A. Rushton & R. Ferdman: Stellar Black Holes & Pulsars
- Pulsars in orbit about a stellar mass BH
- Pulsars as probes for the galactic centre BH and intermediate mass BHs in globular star clusters
- Pulsars as probes for the cosmic gravitational wave background from merging SMBHs
- Accretion onto stellar mass BH
Stellar-mass black holes are the remnant core of massive stars formed after supernovae explosions or gamma-ray bursts. They are believed to represent the end stages of stellar evolution in the most extreme gravitational environments within galaxies. Furthermore, it has been observed that for some binary systems, the companion star can survive the formation of the black hole; hence it is possible to directly study the fundamental physics of black holes via their influences in binary systems. The aim of this working group is to study the effects of stellar-mass black holes on their surrounding environments. There are two key mechanisms that we will address: accretion onto a black hole from a companion star, and the timing of pulsars present in the extreme gravitational conditions in the vicinity of a black hole companion.

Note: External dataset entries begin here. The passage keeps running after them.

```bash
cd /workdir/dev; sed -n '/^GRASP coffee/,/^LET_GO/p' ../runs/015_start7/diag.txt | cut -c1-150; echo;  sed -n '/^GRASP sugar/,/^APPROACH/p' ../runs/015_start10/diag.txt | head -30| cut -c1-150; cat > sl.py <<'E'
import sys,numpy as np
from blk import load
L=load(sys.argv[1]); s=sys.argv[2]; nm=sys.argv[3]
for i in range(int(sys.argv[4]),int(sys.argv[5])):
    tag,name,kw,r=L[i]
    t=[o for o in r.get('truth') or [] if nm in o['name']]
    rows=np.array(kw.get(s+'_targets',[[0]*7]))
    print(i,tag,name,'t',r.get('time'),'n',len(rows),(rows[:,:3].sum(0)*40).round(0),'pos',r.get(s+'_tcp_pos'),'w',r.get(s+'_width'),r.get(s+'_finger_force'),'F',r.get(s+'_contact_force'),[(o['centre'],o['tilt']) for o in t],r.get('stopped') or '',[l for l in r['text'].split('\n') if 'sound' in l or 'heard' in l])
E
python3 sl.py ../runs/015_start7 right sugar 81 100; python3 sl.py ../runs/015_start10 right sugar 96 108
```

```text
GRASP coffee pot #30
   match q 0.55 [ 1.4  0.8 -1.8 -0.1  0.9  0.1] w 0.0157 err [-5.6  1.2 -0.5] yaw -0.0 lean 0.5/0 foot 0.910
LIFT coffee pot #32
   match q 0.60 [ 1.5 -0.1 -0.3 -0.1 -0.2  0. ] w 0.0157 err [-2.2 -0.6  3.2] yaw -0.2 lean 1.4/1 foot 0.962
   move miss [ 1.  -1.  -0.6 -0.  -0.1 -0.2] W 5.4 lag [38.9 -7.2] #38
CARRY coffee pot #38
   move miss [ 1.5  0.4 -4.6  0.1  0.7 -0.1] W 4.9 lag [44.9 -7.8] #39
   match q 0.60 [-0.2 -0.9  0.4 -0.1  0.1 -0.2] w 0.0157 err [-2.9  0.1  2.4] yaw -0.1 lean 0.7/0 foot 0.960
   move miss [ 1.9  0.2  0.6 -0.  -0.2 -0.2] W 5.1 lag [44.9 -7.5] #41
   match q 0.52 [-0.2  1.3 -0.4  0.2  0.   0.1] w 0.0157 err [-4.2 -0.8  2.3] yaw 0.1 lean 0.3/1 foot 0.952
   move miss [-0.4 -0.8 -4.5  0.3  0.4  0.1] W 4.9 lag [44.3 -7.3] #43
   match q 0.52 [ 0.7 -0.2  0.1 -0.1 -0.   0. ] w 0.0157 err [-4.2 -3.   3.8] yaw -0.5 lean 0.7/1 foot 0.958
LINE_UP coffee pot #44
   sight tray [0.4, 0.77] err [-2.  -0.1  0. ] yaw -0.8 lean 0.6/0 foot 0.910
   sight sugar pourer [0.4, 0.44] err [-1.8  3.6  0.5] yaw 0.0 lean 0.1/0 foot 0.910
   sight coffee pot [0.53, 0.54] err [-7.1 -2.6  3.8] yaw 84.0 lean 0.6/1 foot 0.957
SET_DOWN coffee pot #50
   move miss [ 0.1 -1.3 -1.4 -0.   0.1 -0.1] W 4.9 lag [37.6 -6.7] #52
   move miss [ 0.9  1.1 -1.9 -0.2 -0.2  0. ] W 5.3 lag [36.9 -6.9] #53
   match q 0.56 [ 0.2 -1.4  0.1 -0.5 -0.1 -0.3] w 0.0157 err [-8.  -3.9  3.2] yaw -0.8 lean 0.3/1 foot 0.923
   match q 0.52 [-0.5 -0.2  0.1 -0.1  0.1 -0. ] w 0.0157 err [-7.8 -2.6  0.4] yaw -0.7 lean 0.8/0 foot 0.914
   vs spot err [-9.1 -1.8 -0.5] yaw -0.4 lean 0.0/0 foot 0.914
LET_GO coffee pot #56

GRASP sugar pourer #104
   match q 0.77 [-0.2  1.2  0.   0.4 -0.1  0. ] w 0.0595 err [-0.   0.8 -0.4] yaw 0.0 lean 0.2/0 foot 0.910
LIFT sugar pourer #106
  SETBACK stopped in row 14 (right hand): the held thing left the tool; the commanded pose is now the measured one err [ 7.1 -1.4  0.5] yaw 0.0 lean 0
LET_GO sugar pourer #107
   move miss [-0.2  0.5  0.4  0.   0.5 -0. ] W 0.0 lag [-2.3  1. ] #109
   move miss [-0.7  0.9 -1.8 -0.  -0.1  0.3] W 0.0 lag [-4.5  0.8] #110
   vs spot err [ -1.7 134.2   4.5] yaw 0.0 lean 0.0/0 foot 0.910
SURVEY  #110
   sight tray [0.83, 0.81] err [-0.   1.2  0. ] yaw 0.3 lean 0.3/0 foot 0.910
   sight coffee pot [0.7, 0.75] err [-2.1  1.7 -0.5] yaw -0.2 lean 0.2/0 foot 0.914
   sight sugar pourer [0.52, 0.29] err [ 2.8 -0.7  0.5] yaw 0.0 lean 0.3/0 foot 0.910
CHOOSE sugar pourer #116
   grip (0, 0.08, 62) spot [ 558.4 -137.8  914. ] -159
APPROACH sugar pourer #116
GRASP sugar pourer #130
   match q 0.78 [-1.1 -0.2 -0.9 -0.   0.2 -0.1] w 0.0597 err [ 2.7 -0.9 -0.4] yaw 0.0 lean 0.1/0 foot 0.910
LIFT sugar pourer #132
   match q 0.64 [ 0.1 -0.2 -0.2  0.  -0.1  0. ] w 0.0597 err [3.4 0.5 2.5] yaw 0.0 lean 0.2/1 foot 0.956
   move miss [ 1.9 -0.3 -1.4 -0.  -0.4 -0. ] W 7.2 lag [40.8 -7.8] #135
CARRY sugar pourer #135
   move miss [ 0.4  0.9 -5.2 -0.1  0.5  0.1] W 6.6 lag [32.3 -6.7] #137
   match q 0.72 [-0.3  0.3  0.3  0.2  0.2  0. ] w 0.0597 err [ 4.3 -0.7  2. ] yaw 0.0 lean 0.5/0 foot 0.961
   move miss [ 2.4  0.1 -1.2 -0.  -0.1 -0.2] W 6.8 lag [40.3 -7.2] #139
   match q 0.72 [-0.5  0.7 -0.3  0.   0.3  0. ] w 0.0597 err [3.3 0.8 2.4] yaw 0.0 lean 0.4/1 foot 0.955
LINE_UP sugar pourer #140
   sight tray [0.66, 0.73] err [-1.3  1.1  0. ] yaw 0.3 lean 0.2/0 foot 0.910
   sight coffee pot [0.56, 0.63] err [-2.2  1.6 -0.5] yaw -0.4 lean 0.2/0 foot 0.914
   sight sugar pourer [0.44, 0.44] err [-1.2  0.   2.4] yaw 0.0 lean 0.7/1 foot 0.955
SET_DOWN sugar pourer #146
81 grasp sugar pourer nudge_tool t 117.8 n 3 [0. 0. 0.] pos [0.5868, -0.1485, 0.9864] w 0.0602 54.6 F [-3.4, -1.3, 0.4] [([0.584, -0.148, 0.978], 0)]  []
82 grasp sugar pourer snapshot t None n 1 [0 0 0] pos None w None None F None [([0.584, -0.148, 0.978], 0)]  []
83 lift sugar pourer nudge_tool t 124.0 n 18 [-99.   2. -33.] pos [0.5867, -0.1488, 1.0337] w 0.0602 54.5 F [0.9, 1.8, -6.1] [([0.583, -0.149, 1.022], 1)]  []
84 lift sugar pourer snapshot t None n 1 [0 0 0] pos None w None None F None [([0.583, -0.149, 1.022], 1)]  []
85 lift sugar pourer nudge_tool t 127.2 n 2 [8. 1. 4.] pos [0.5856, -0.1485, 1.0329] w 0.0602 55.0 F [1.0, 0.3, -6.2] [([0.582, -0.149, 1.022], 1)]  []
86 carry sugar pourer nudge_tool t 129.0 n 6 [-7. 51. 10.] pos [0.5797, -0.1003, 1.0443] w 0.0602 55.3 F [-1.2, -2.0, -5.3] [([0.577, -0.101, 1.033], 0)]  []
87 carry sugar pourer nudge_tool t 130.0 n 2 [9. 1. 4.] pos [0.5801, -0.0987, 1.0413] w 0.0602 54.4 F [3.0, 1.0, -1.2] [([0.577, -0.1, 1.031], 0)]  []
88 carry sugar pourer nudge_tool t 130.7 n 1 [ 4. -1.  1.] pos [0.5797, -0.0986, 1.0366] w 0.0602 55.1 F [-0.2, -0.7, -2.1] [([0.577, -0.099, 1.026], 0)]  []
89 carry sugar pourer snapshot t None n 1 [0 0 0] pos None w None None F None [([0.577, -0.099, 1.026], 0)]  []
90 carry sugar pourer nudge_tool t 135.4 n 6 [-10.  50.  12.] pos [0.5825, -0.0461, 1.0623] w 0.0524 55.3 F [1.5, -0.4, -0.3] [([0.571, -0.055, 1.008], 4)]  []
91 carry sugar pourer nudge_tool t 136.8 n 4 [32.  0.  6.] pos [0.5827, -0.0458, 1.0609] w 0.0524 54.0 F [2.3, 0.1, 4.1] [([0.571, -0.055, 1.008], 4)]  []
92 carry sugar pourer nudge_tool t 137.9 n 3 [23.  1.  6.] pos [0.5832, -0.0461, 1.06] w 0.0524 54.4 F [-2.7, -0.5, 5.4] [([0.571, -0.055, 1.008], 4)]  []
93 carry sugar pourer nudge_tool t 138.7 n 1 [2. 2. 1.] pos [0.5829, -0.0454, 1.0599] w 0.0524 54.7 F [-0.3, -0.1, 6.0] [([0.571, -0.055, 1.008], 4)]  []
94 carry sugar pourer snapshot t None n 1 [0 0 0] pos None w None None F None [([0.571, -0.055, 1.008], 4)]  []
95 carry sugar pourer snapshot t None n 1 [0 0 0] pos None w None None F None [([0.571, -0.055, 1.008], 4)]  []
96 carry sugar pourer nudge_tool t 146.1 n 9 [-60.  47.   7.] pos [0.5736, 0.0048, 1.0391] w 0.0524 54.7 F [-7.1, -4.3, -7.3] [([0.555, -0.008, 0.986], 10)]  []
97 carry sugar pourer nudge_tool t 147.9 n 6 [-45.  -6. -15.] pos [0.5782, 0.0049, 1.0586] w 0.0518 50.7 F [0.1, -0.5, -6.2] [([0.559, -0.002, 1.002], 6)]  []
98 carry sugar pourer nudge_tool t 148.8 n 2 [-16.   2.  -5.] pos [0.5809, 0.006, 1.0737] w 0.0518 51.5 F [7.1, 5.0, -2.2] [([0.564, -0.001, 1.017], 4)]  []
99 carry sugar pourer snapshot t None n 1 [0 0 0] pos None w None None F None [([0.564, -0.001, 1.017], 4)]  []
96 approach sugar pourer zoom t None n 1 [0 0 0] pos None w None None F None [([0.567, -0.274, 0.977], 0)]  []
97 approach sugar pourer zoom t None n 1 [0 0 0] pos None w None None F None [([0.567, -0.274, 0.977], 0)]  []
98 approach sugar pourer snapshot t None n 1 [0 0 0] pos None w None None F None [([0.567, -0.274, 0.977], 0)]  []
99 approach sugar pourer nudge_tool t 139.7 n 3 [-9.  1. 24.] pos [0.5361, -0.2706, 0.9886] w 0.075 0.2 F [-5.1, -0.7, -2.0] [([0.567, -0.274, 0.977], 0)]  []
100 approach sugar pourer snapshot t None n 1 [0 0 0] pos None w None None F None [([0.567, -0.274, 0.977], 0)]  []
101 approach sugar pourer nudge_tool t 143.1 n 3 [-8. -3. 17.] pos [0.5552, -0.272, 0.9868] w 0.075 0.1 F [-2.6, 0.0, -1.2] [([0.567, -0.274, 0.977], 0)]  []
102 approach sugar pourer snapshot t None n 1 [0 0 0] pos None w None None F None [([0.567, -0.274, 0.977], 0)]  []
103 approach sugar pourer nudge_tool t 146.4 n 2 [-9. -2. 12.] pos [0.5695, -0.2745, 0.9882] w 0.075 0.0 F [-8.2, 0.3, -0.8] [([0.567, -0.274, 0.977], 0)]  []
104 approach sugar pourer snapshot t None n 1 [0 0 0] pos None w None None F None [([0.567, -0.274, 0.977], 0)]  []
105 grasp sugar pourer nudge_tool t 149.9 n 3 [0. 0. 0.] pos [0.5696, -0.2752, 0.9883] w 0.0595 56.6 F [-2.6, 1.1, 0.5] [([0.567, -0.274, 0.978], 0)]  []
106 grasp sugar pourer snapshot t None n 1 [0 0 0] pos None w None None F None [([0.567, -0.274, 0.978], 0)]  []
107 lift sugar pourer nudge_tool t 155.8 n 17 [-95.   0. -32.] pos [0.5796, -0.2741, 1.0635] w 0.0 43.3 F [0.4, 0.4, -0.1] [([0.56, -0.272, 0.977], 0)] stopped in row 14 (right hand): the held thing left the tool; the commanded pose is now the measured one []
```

Pulsar/black hole binary. Credit: Michael Kramer and SuW
1) Accretion onto stellar-mass black holes
X-ray binaries (XRBs) have been found to be a source of high-energy Galactic astrophysics that have been well study only since the recent development of X-ray satellites. Due to their location within the Galactic plane they are highly extinct in the optical bands; however, infrared spectroscopy have now confirmed these sources of very high-energy X-rays contain compact objects such as white dwarfs, neutrons stars and black holes. It has also been discovered that the black hole XRBs are also a relative strong source of radio emission and resolved jets have been imaged using radio interferometers. Due to these morphological similarities with extragalactic quasars they have therefore been nicknamed microquasars. XRBs are unique laboratories to study these processes as their dynamic time-scales are many orders of magnitude shorter than extragalactic sources. Quasi-periodic oscillations (QPO) can study changes in the accretion disk, correlations between in the inflowing matter and outflowing jets can be monitored over multiple cycles of outbursts and superluminal radio knots have been observed after X-ray spectral state changes. However, in-order to better understand these phenomenological processes, coordinating simultaneous multi-wavelength monitoring campaigns remains one of the most difficult observational challenges.
2) Pulsar timing in the orbits of black holes
Pulsar observations provide a very unique opportunity to study black hole properties and physics, as well as to test gravitational theory and investigate several astrophysical processes in which black holes play a major part. The eventual discovery of a pulsar in a binary system with a black hole companion will be more than simply an observational milestone -- it will present the possibility of directly probing and testing the properties of the black hole as predicted by general relativity, such as the No-Hair theorem, and the Cosmic Censorship Conjecture. The discovery of such a system, although predicted to exist, has thus far not been made; however, the Square Kilometer Array is predicted to uncover a pulsar-black hole binary system once it is operational.
3) Interactions with other working groups
The above topics hold the potential for significant overlap with those in this and other working groups. In particular, microquasars can be scaled up to super-massive black holes with larger dynamic time-scales.The observations and precise timing of a collection of millisecond and binary pulsar systems distributed throughout the sky can be used as very long arms of a gravitational wave detector. Such a "pulsar timing array" can be used to directly detect the existence of a stochastic gravitational wave background, due primarily to the merger of massive black hole binaries in high-redshift galaxies. There is currently an ongoing effort by pulsar astronomy communities around the world to achieve this goal. Future instruments will enable the use of this pulsar timing array to proceed a step further and study the gravitational wave sources themselves, thus giving valuable insight into galaxy evolution. Pulsar observations thus can potentially be used to study the merger of super-massive black holes.